Glencore, a miner and trader, announced Thursday that it will return $4.5 billion to investors. This includes a $3 billion share buyback. The company reported a record-breaking half-year profit, largely due to the high price of coal.
- Share buybacks to be paid $3 billion by the company
- A $1.45 Billion special dividend is also promised
- The adjusted EBITDA more than doubled to $18.92 Billion
Glencore, unlike its mining competitors, refuses to follow investor pressures to leave fossil fuels. Glencore mines thermal coke, which has seen record prices, reflecting the shortages during prolonged COVID lockdowns. It also trades millions of barrels per year of crude oil.
Glencore Chief Executive Gary Nagle stated that Glencore’s industrial operations had seen a significant increase in earnings. However, he noted that the group continues to face inflation pressures, which he called a “consistent headwind”.
The $4.5 billion shareholder return also includes a $1.45 Billion special dividend, bringing 2022 payouts up to $8.5 Billion. In February, the company announced a $4 billion payout that included a dividend and a $550m share buyback.
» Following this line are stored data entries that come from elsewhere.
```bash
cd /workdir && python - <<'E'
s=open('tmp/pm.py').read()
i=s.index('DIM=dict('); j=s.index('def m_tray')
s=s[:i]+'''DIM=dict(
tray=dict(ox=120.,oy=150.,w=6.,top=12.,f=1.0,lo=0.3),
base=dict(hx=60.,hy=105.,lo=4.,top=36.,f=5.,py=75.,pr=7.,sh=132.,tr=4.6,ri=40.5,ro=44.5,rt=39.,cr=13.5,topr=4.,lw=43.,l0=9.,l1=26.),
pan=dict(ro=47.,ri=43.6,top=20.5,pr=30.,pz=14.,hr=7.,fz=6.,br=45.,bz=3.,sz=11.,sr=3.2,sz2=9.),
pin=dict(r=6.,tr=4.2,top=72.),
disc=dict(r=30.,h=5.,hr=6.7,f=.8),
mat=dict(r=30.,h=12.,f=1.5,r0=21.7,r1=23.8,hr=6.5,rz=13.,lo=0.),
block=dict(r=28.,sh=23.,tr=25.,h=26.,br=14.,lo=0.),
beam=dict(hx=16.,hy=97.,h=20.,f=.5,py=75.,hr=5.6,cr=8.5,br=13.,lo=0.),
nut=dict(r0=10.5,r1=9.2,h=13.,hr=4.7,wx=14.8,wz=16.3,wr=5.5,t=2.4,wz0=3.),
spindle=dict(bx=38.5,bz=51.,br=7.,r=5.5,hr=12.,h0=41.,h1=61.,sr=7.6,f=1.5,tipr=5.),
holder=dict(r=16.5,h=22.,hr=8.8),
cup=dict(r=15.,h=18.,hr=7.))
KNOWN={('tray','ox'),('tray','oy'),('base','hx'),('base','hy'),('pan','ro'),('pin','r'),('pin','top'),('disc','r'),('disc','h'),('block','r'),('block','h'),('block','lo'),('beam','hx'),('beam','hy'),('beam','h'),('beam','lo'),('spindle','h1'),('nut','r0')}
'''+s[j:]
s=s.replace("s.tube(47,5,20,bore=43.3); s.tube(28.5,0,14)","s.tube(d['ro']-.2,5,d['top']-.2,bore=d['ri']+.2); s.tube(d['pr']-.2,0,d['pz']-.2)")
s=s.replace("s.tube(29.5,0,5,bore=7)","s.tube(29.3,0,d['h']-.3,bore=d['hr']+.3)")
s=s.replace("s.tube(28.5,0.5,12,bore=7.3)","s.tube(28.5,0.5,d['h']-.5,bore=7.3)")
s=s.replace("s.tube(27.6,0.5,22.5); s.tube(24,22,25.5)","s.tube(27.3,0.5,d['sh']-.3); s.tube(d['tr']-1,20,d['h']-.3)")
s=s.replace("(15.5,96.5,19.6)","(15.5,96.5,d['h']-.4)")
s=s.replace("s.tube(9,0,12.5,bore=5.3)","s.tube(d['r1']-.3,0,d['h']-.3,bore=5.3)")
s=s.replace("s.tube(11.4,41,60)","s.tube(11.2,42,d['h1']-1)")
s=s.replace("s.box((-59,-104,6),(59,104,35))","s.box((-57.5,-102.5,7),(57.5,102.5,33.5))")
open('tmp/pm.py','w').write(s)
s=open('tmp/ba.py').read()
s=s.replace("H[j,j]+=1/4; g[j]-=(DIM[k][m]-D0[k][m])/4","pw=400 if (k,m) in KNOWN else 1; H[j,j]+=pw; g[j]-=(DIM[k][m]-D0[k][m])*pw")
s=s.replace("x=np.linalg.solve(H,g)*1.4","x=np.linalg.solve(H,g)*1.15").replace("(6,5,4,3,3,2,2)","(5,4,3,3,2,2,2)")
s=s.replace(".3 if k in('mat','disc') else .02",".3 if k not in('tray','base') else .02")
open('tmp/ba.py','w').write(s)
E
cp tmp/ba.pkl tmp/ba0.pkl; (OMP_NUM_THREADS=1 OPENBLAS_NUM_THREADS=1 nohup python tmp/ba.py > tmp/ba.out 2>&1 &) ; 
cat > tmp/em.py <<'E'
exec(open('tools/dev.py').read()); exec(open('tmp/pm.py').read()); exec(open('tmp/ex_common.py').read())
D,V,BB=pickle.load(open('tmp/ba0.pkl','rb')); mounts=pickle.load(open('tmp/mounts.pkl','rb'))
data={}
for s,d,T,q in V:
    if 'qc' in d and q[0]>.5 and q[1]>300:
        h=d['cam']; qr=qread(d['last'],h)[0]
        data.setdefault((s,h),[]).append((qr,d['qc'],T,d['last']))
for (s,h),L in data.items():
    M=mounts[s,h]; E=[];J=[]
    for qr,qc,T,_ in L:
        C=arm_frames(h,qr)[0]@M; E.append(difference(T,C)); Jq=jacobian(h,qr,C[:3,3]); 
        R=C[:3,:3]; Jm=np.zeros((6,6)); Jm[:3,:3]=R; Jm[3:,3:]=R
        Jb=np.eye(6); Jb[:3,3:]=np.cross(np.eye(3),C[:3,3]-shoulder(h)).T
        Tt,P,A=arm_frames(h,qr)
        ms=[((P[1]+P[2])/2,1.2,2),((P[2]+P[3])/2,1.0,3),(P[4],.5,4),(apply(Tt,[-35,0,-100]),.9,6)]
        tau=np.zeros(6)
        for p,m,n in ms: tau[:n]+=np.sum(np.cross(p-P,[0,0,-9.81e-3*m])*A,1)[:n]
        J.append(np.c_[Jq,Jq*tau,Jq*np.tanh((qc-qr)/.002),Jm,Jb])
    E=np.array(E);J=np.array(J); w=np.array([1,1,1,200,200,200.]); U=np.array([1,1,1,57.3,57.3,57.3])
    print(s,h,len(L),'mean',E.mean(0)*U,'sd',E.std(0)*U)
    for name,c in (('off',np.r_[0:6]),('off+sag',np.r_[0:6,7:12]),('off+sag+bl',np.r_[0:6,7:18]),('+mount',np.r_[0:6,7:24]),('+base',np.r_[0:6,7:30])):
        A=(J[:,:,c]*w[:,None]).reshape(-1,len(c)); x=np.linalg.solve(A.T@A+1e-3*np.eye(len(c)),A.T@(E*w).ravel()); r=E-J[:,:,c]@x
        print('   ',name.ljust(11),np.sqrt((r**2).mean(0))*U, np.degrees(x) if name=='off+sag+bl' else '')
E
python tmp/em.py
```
The adjusted core earnings of the group, or EBITDA, more than doubled to $18.92 Billion in the six months through June, compared to $8.7 Billion a year ago and higher than analysts’ expectations of $18.4B.
The trading division’s adjusted operating profit for the half-year was $3.7 billion. This is far more than its $3.2 billion long-term outlook.
Joshua Warner, City Index market analyst, stated that there is no quick solution to the energy market problems and that this should keep the prices of LNG and coal elevated in the second half.
“However, the outlook on metals looks more complicated given supply chain disruptions and rising costs as well as weakening Chinese demand.”